Słuchaj nas: Kielce 107,9 FM | Busko-Zdrój 91,8 FM | Święty Krzyż 91,3 | Włoszczowa 94,4
Szukaj Facebook Twitter Youtube
Radio eM

SPORT

Korona przerwała wyjazdową niemoc

poniedziałek, 22 maja 2017 19:48 / Autor: Damian Wysocki
Korona przerwała wyjazdową niemoc
Korona przerwała wyjazdową niemoc
Damian Wysocki
Damian Wysocki

Po siedmiu porażkach i dwóch remisach na wyjeździe Korona Kielce pod wodzą Macieja Bartoszka w końcu zdobyła komplet punktów na stadionie przeciwnika. „Żółto-czerwoni” w spotkaniu 35. kolejki LOTTO Ekstraklasy pokonali w Niecieczy miejscowy Bruk-Bet Termalikę 2:0. Bramki dla kieleckiej drużyny zdobyli Mateusz Możdżeń i Bartosz Rymaniak.
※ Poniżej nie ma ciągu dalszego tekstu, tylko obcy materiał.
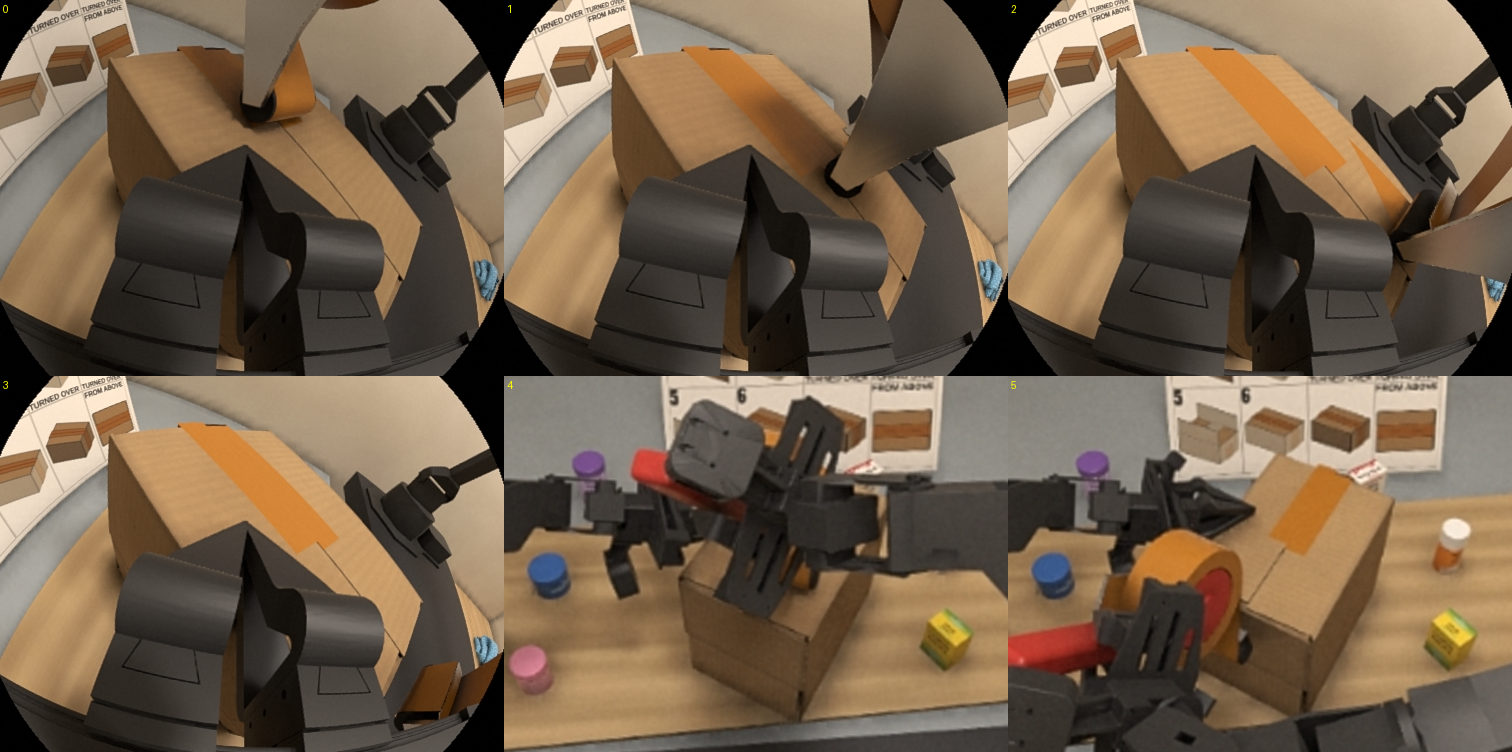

Korona dzięki tej wygranej utrzymała piąte miejsce w tabeli. 

Bruk-Bet Termalica Nieciecza – Korona Kielce 0:2 (0:1)

Bramki: Możdżeń 11’, Rymaniak 54’

Bruk-Bet: Pilarz – Fryc, Kupczak, Putiwcew, Guilherme – Miković (76’ P. Nowak), Jovanović, Babiarz, Stefanik (62’ Misak), Guba (71’ D. Nowak) - Gutkovskis

Korona: Borjan – Rymaniak, Dejmek, Kwiecień (64’ Palanca), Grzelak – Kotarzewski (60’ Marković), Możdżeń, Mrozik, Cebula, Kiełb – Górski (72’ Aankour)

Żółte kartki: Putiwcew 10’, Guilherme 75’ – Grzelak 39’, 68’, Rymaniak 67’, Dejmek 88’

Czerwona kartka: Grzelak 68’ (za dwie żółte)

NAJCIEKAWSZE WYDARZENIA:

11’: GOL! 0:1! Możdżeń  uderzył cudownie w okienko z rzutu wolnego z osiemnastego metra! Bezradny Pilarz odprowadził tylko piłkę wzrokiem.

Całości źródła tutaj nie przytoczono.